Here’s where social media comes in: An influx of content creators, from contributors to #WatchTok to YouTube and Instagram are shaking things up. Reem Soltan aka Reem the Dreem holds a lens to life on the street for over 90,000 TikTok followers. From “Closing an AP Jumbo” to “Deal of the Day,” her short-form videos reveal cost prices, the etiquette of negotiation, what deals you should be getting for your dime, and how to combat counterfeit culture. More broadly, social media has been hugely influential in promoting the panache behind this boulevard of bling to ever wider audiences. “The TikTok generation is a community influenced more than anyone else,” shares Julia Azer, another vendor (and notably, a woman) sharing the rundown of her job online. “People in college are now putting money aside so that maybe in five years, they can buy their first watch.”
“People also form a kinship with a person they watch on social media,” says Buckley, who takes to the app for an hour each morning before heading to work. “I’ve been posting on Instagram as @TuscanyRose [and on the Internet] since the ’90s, when forums were the only way to find out about watches. Now, I get people commenting on my posts saying, ‘I’ll never buy a Rolex but I love learning about the hustle.’”
All this has translated to a broadening of the watch buying and selling community on 47th Street. “There has been tremendous growth and diversity, not only on the collector side but also in the watchmaking sector,” says Carolina Navarro, deputy director of the Horological Society of New York. “For decades the average watch collector was a wealthy older white man. You could even see this reflected in attendance at HSNY’s monthly lectures. Today, it’s refreshing to see younger collectors, female collectors, and enthusiasts of all races and ethnicities.”
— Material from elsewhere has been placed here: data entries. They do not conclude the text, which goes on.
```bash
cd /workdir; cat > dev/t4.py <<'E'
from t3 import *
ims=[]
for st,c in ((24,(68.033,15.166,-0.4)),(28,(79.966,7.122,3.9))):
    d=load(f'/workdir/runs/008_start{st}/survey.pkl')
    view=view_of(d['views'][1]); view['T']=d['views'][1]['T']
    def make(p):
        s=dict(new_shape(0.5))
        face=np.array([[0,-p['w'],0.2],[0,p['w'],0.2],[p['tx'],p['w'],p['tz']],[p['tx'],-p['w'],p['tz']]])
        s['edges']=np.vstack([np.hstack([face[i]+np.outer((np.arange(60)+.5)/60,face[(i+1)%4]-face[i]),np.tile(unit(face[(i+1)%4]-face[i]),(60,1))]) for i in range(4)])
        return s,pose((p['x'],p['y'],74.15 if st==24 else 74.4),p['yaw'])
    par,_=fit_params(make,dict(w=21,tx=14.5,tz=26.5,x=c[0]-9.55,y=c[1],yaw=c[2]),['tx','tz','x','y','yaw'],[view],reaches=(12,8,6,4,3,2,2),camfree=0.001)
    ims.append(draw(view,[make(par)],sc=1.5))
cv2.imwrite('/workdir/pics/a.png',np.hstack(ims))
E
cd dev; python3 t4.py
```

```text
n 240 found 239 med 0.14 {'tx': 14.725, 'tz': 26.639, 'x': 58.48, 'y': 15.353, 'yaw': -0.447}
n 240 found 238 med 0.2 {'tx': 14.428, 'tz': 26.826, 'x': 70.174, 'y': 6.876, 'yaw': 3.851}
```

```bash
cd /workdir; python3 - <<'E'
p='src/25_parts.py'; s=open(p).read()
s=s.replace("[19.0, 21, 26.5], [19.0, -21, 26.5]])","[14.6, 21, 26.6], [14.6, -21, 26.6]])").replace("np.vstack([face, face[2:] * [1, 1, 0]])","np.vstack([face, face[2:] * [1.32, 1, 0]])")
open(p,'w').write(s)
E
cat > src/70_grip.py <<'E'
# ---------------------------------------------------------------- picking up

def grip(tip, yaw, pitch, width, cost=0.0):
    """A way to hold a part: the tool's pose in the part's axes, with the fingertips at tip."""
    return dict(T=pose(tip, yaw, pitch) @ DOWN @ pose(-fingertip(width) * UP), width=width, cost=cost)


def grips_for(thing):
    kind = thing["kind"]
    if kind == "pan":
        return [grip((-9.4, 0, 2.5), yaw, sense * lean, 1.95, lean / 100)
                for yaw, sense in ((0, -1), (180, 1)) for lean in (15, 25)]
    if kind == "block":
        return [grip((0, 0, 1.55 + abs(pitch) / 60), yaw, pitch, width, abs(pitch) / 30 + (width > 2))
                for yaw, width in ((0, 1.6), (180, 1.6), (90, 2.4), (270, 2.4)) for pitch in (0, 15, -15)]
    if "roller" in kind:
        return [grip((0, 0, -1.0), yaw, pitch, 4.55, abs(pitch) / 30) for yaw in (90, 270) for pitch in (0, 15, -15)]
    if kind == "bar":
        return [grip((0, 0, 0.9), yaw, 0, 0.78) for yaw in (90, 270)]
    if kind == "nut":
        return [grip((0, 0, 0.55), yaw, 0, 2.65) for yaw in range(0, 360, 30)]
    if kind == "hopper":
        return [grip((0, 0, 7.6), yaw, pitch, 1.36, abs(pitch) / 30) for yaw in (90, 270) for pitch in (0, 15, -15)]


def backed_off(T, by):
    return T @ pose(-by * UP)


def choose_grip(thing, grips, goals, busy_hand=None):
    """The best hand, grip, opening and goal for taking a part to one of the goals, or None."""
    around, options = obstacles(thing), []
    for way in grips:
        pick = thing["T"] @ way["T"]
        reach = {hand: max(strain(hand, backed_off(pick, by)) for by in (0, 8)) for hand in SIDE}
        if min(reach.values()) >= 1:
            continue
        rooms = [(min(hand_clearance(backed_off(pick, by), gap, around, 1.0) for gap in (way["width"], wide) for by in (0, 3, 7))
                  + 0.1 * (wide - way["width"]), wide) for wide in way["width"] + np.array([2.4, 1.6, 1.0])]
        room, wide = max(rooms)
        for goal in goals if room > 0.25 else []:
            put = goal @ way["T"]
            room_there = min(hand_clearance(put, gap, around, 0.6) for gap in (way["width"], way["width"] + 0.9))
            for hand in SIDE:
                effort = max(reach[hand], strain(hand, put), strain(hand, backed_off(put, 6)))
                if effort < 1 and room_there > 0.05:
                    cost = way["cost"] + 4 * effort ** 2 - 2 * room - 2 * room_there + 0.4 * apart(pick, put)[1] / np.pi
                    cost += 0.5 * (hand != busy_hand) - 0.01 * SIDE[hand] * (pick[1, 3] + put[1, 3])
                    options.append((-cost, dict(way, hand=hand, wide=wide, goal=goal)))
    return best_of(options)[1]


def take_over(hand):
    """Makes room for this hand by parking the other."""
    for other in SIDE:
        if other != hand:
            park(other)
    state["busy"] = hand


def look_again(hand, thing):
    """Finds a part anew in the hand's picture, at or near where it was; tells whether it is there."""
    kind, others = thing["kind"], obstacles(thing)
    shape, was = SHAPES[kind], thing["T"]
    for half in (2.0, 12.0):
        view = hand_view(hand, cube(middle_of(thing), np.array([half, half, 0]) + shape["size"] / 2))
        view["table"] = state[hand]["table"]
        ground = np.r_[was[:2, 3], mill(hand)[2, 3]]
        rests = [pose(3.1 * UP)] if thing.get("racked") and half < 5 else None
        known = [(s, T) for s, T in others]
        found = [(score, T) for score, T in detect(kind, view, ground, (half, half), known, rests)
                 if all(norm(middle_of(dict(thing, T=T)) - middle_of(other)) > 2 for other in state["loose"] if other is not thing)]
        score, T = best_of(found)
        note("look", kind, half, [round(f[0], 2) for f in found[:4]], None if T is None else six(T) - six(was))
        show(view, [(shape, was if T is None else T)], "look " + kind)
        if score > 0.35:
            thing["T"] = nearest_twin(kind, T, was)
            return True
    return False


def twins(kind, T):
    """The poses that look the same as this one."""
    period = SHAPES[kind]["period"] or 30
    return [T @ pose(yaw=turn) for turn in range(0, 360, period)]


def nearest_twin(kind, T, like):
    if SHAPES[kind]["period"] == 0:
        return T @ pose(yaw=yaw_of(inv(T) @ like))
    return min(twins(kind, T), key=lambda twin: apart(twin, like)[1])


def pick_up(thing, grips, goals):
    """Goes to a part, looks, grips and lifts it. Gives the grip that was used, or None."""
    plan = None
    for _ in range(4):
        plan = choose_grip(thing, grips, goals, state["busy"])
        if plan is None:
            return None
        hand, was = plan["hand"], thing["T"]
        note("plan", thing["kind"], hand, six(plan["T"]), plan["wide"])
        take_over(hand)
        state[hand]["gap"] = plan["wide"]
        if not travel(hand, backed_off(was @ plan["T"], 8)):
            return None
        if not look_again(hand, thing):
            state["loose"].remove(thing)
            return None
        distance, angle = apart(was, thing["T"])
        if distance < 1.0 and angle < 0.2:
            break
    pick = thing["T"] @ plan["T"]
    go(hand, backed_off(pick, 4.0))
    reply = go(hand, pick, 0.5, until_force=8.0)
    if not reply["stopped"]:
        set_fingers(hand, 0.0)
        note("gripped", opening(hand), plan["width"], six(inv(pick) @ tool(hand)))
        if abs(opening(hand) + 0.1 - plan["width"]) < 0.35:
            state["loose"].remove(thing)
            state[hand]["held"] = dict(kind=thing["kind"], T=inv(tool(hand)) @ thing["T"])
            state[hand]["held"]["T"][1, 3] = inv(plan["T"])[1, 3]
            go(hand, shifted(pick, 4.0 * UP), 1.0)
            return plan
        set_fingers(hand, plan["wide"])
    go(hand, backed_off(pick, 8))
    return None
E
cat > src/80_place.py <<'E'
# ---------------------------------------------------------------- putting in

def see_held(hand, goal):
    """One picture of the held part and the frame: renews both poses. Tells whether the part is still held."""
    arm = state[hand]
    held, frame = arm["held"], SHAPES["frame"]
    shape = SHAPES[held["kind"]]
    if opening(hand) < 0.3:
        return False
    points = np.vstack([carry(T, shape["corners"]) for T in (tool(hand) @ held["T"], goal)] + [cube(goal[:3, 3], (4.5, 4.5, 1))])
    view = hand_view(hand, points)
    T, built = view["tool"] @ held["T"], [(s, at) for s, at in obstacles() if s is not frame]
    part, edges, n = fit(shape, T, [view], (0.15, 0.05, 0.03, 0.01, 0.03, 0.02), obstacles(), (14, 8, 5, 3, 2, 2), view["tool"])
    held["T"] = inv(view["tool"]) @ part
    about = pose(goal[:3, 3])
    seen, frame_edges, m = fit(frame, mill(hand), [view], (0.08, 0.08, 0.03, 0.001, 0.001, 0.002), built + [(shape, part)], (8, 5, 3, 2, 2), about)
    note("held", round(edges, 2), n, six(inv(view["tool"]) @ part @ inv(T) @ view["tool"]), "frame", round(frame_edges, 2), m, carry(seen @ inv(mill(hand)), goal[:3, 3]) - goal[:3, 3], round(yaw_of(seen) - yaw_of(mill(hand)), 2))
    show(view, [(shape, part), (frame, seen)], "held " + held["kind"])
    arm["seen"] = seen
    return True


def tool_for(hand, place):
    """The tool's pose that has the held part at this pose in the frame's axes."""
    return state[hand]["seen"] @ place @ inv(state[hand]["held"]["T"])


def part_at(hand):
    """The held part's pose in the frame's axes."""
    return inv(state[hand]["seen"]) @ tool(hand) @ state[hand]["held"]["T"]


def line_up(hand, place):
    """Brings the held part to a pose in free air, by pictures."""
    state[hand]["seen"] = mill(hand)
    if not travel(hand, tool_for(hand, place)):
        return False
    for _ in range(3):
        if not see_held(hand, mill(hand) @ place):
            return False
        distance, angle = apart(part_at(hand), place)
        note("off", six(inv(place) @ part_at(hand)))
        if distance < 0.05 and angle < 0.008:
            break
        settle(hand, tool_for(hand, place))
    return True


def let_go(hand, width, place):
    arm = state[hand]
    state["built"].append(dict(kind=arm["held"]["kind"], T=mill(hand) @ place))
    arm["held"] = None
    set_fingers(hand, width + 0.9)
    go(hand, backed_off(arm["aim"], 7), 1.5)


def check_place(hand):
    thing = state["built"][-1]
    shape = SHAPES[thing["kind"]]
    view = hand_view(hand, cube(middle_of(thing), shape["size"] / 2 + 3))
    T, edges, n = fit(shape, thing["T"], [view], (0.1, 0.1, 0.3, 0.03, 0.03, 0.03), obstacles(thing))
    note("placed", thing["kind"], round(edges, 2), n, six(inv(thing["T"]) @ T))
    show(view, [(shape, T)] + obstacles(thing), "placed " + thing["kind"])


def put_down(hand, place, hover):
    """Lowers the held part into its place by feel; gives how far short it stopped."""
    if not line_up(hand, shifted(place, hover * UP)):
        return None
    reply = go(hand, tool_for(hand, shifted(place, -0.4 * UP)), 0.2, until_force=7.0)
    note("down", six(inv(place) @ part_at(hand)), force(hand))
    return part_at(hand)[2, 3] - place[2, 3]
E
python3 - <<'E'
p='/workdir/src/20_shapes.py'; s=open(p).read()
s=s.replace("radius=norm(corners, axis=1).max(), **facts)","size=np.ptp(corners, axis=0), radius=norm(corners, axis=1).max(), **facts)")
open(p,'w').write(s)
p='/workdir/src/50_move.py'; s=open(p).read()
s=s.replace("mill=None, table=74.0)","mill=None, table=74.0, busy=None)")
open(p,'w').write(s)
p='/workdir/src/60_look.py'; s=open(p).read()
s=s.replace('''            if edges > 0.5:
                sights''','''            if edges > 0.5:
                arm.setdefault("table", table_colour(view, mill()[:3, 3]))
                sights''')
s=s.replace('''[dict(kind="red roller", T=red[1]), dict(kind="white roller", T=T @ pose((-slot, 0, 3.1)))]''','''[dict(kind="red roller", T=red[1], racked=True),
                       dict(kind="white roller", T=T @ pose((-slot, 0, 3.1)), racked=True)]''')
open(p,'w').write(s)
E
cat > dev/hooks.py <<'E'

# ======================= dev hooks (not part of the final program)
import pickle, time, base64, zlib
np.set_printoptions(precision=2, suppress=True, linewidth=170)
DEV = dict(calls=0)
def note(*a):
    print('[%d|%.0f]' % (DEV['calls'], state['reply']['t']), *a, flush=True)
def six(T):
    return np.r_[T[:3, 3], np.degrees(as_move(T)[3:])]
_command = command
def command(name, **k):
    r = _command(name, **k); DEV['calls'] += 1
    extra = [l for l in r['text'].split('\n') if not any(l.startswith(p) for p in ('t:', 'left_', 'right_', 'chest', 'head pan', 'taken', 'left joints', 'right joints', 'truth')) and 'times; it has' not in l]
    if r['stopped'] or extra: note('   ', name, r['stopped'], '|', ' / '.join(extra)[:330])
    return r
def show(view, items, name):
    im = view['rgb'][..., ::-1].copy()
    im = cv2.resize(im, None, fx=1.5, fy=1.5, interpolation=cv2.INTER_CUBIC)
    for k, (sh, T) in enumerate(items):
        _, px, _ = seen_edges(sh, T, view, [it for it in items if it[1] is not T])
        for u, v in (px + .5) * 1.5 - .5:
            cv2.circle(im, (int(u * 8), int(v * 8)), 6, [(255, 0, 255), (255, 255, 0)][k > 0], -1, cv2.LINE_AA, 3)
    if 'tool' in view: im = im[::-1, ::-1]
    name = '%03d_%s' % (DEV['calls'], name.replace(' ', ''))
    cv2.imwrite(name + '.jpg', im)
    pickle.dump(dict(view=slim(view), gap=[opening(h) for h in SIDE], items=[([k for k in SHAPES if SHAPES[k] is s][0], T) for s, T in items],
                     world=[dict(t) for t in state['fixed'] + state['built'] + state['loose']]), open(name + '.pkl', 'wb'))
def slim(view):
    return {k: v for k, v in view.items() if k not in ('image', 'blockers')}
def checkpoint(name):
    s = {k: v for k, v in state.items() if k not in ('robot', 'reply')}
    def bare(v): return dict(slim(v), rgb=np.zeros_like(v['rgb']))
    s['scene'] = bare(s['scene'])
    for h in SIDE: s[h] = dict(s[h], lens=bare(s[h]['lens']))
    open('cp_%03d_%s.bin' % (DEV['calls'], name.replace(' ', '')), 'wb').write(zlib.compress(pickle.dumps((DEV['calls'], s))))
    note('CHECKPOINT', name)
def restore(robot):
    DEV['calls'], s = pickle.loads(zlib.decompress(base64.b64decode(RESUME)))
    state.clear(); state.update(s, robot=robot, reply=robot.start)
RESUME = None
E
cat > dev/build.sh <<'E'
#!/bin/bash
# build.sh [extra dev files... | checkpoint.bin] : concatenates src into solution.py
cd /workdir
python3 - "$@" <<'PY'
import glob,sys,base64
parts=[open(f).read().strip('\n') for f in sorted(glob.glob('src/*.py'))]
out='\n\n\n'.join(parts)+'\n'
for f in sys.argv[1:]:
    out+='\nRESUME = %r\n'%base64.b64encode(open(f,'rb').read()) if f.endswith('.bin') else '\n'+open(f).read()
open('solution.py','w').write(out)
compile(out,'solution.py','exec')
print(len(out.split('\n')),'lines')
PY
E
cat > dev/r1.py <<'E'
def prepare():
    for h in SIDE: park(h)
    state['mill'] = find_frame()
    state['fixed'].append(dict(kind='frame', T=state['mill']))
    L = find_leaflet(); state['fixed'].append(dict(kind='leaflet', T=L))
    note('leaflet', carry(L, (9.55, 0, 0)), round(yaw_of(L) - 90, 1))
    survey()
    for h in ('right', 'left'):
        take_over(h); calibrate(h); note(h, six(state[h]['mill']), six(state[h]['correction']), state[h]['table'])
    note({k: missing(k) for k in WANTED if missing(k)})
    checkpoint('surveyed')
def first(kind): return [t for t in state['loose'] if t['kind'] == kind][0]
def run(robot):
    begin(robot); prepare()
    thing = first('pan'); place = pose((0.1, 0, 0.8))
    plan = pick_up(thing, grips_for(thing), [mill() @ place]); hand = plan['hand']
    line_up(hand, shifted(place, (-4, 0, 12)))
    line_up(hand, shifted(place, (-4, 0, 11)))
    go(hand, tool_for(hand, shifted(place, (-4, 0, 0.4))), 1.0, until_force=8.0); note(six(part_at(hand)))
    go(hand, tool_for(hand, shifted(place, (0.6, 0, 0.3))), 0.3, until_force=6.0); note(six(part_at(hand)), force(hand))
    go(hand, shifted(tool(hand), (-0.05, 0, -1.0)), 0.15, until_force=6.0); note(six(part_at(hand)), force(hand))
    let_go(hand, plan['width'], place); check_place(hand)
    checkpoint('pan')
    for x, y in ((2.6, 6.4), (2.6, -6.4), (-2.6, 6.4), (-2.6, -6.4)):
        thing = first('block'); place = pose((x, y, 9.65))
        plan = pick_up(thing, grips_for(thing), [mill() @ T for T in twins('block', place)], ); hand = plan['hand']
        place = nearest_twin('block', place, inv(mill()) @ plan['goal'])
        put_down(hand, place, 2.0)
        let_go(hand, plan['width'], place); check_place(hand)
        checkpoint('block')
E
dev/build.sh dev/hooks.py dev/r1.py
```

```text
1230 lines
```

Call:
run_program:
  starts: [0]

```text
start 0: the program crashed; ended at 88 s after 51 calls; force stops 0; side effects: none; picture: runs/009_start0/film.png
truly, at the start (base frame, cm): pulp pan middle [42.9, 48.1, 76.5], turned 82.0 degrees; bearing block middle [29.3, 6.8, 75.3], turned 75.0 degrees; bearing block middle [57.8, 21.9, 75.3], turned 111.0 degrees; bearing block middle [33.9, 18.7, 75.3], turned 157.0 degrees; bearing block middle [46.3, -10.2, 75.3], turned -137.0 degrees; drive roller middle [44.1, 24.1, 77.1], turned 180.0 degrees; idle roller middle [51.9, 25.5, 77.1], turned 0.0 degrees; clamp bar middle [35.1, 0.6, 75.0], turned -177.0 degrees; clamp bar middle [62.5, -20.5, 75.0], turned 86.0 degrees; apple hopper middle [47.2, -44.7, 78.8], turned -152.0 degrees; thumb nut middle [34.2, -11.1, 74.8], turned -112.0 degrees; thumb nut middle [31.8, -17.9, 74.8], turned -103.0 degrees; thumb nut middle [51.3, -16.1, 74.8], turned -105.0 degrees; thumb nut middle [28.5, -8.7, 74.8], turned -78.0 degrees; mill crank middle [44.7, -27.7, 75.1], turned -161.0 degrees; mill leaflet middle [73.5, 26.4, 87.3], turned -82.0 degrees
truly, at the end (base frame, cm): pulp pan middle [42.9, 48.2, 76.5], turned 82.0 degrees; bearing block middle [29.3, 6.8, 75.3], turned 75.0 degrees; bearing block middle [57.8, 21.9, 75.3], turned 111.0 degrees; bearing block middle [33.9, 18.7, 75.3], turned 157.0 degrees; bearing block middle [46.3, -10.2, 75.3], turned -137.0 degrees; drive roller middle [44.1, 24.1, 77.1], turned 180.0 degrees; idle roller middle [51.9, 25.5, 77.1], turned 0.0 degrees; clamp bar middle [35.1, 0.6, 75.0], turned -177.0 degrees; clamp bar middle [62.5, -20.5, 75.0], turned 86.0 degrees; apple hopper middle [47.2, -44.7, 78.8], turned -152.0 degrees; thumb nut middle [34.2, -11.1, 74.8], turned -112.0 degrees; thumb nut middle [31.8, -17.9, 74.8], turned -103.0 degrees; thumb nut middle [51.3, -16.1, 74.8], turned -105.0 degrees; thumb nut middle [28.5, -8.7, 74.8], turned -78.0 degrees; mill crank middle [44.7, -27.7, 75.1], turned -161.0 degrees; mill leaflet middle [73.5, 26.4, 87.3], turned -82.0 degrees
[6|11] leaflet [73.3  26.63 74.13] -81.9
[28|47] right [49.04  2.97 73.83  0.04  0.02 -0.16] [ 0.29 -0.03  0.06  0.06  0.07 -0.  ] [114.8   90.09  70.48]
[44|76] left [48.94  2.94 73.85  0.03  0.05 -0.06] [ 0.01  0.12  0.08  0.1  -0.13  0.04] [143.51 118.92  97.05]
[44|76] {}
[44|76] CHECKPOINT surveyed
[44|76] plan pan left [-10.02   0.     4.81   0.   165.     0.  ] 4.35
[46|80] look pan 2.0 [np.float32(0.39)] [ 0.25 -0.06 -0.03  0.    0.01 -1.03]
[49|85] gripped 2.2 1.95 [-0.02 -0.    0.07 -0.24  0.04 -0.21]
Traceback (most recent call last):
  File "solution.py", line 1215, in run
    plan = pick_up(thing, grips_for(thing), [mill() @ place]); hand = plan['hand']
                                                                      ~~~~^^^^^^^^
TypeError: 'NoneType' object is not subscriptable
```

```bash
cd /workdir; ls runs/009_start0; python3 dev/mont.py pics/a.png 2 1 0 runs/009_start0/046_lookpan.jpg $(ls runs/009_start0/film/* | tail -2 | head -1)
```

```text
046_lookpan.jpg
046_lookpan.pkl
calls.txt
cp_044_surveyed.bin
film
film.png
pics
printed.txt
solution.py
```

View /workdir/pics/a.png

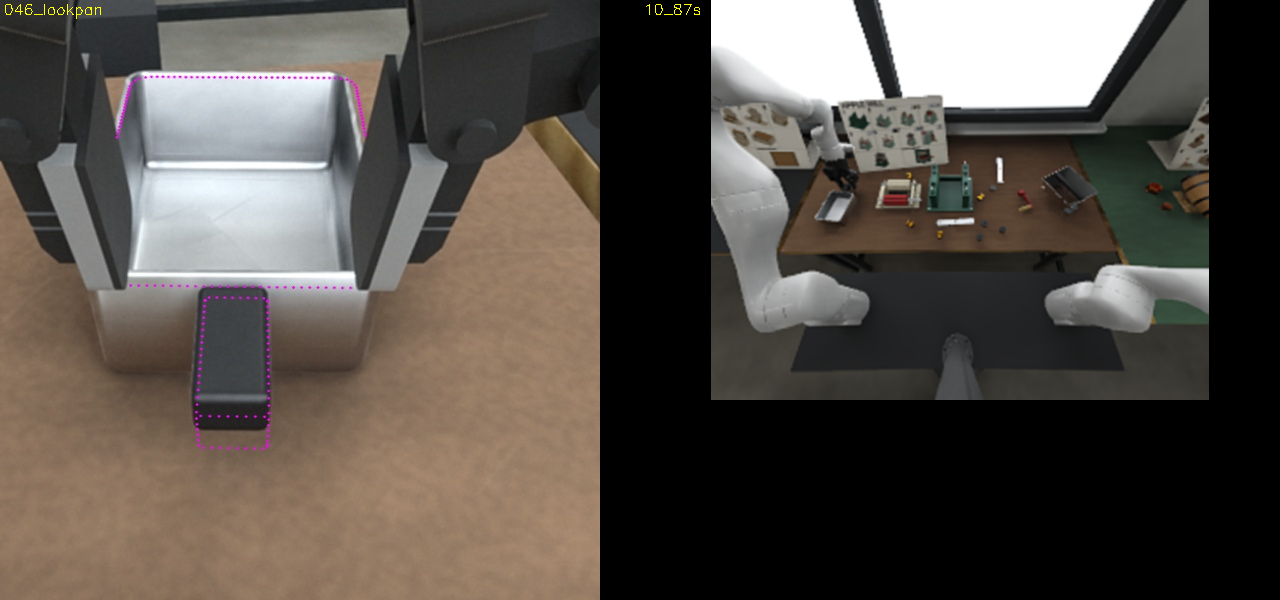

Take Azer, who started selling on the street just two years ago. “There are so few women on 47th Street — they’re either helpers or working in marketing. They’re rarely fronting the sales. I try to sell to women and build a platform that makes watches feel accessible to women,” she says. “To be a woman on 47th Street, you have to fight for your meal and have the hustle in your heart. There’s a lot of competition.”
Of course, change brings inevitable tension to a community like 47th Street, where family ties, trust, and institutional knowledge are valued so highly. Beyond inevitable quibbles over territory, there’s concern from some of the older guard that this new bunch just doesn’t have what it takes to educate buyers. Outweighing all this, though, is a front that sellers old and new can largely unite on, and that’s saving the experience of the street from more nefarious forces: online shopping and couture boutiques that ensure watch collecting stays within reach for the ultra-rich alone. “We obtain a lot of products that stores don’t have,” says Reem. “It’s like a flea market — for the right price, everything is attainable. It’s about touching it and feeling it and then purchasing it.”
In short, 47th Street, that carnival of clockwork and its motley crew, may be our last hope for safeguarding the existence of the culture surrounding the watchmaking industry. It may force you to get your elbows out to scout for the best deal, but what’s on offer is worth a little push and shove.